As a façade it abstracts the service implementation from the service consumer ie if the API is my\savingsaccount\1\balance, the consumer of that service need not be aware that the implementation is Cobol on an IBM Mainframe or cached data on Redis, nor should the consumer care so long as the information about the requested account balance is returned within expectations (the “contract”). As a façade, the API Gateway abstracts the “what” do you want from the “how” it is provided. In this sense it acts as a router and may leverage a protocol converter, abstracting the business service from the technical implementation.
As an entry point, the Gateway protects the service provider from unauthorized access by ensuring only authenticated requests are made, facilitating authorization by associating authenticated requests with specific trusted profile tokens that can then be used by the service implementation ie if the API is my\savingsaccount\1\balance, the gateway may route the request based on the associated token, no token for “savings account”= no routing to service implementation, but the decision on whether the authenticated requestor is allowed to see the balance for account “1” is the responsibility of the service implementation (either by evaluating each request or by providing finer-grained authorization tokens to be returned by the authentication service to the API gateway). The API Gateway entry point may also provide protection against threats such as DDoS and code injection both directly, and in conjunction with underlying firewall and load balancing capabilities.
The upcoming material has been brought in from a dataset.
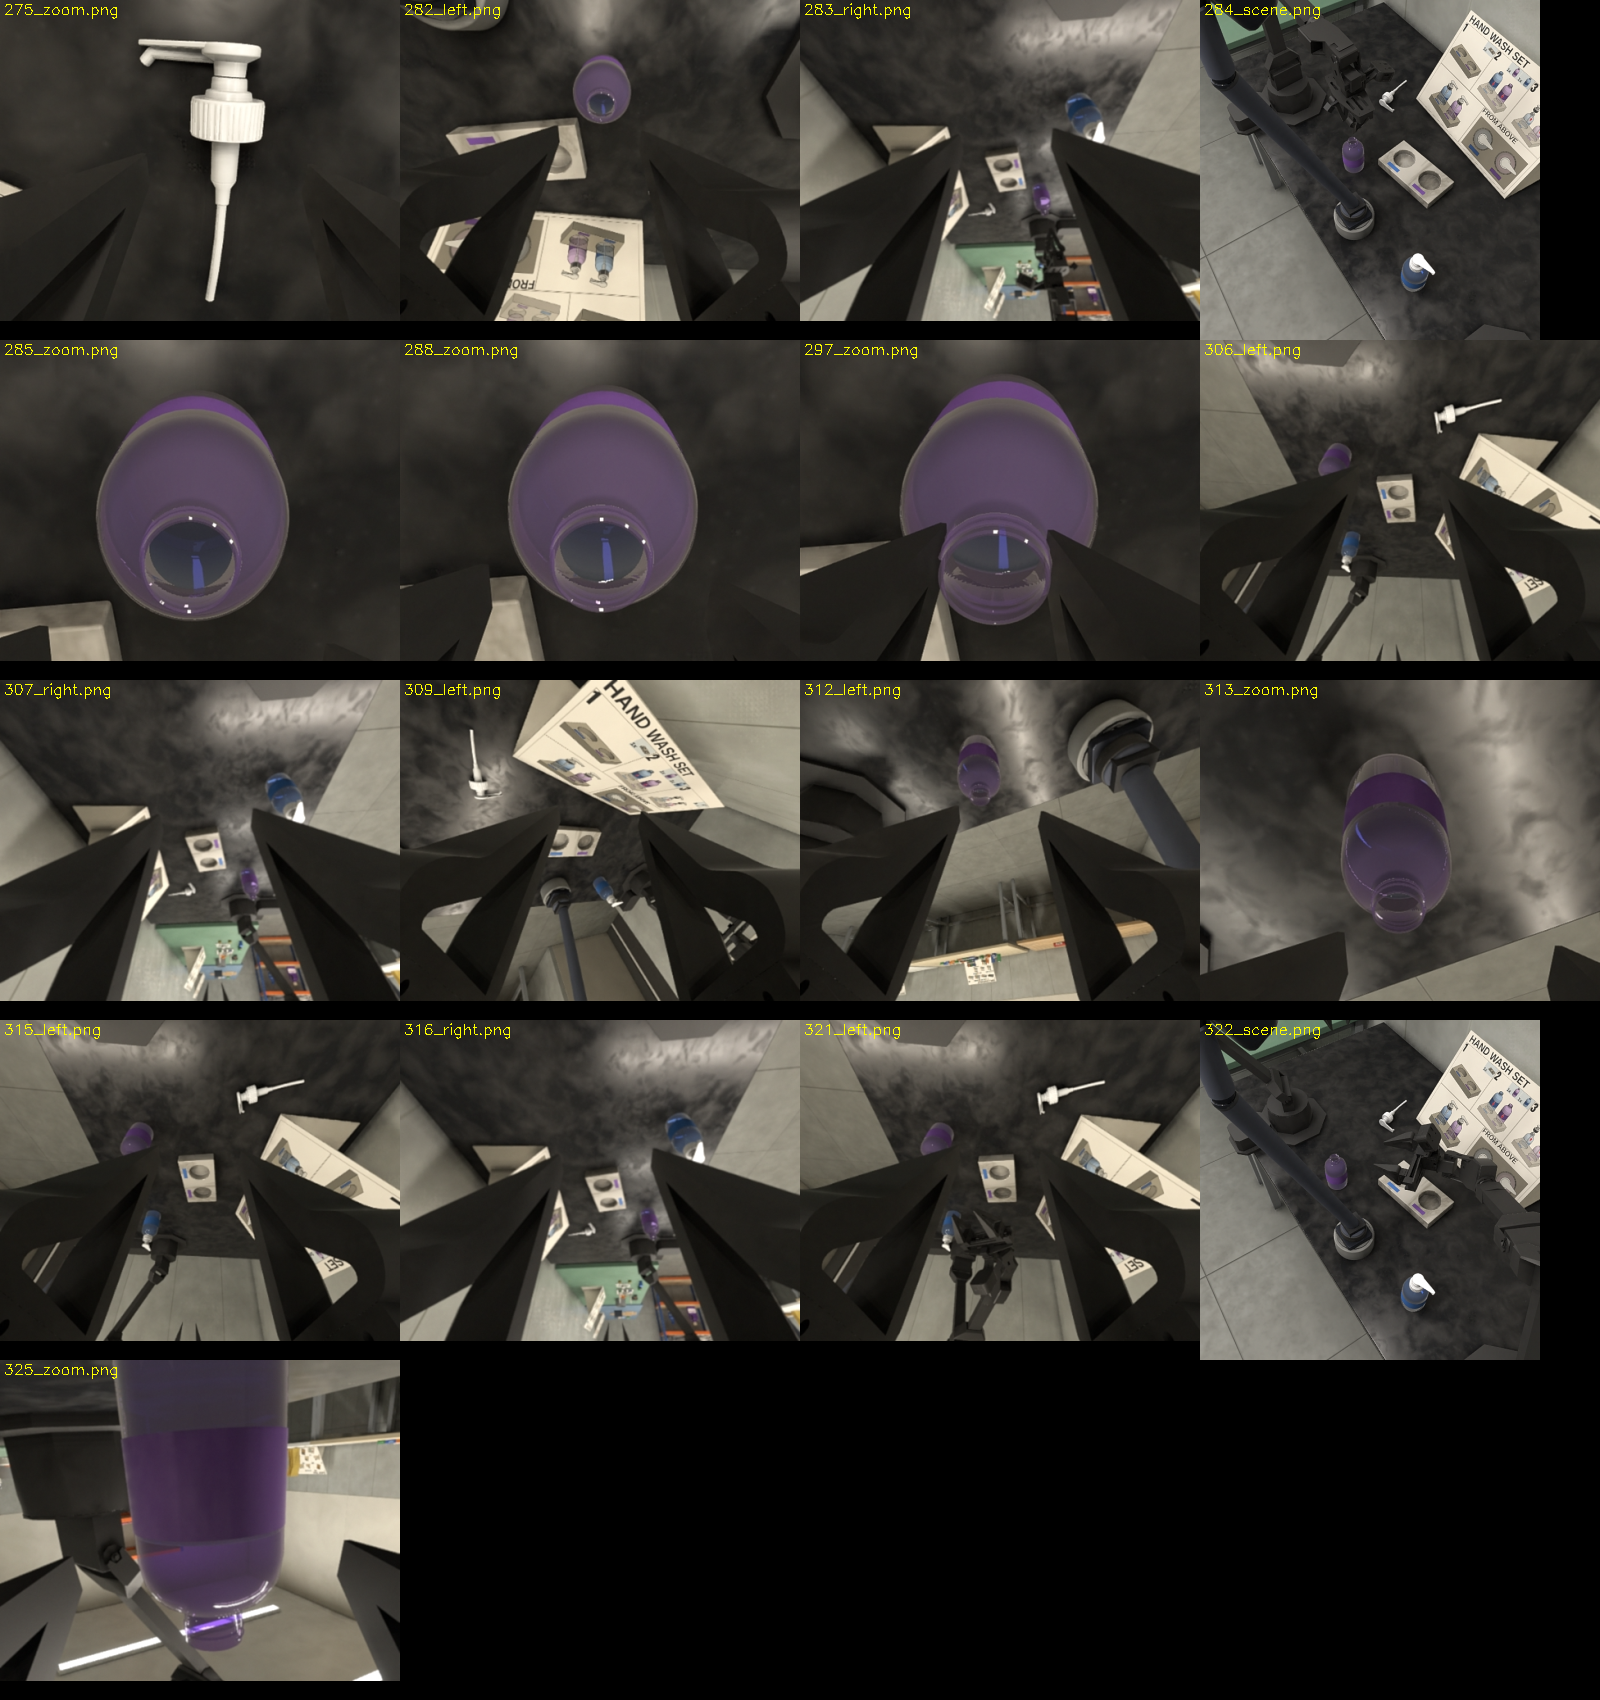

The API Gateway should also provide information for monitoring and analytics so as to allow an over-arching API management capability to provide API contract and SLA management.
API Gateway is a unique entry point for clients to consume the API services which are deployed in the backend systems. You can imagine yourself going to Pub. Bouncer, in this case, is API GW, and accessing drinks once you get inside is representations of API services. (if it's of so bad example to compare, just ignore this).
However, coming back to the core part of API GW. Authentication, Security, Traffic control, Logging.
* Protects the backend services. Only authorized clients will get access.
* GW will help you manage this depends on how you want to protect the service.
* Spike arrest, Quota limit, Concurrentratelimt
* GW will help you to manage role-based access
* Administrator, Deployer, Monitor
* GW will help to manage routing, composition and protocol translation
* It depends on which GW you are going to make use of and to what scale.
* We have both Apigee and CA7
* Apigee is in AWS Cloud facing the internet, intranet and extranet traffic
* Whereas CA is appliance version and just at on-premise.
* So, it depends on your need and the features of each GW vary. Products like Apigee will give you the flexibility to define env (Trial, Test, Prod) and Productization is a great feature too.
API Gateway provides a centralized control centre for API provisioning. It faciliates standard ways for securities, service policy, logging etc application. When number of APIs are large, this much reduce development effort and promot standardization of common practice
This is answered on numerous external referenced articles, specifically this one in Developer Zone( see reference): "An API gateway provides a single, unified API entry point across one or more internal APIs.They typically layer rate limiting and security, as well. An API Gateway can help provide a unified entry point for external consumers, independent of the number and composition of internal microservices." The key is understanding the need to decouple the external consumer from the internal microservice using an architectural concept called "proxy", which is simply providing an independent way of getting to the data that is not directly coupled to a microservice. There are downsides as well, one of which is separately maintaining the set of API proxies on an API Gateway in addition to maintaining the portfolio of microservices. See the following article for a good summary of positives/negatives:
Reference: dzone.com
Note: These are my personal views from an architecture perspective.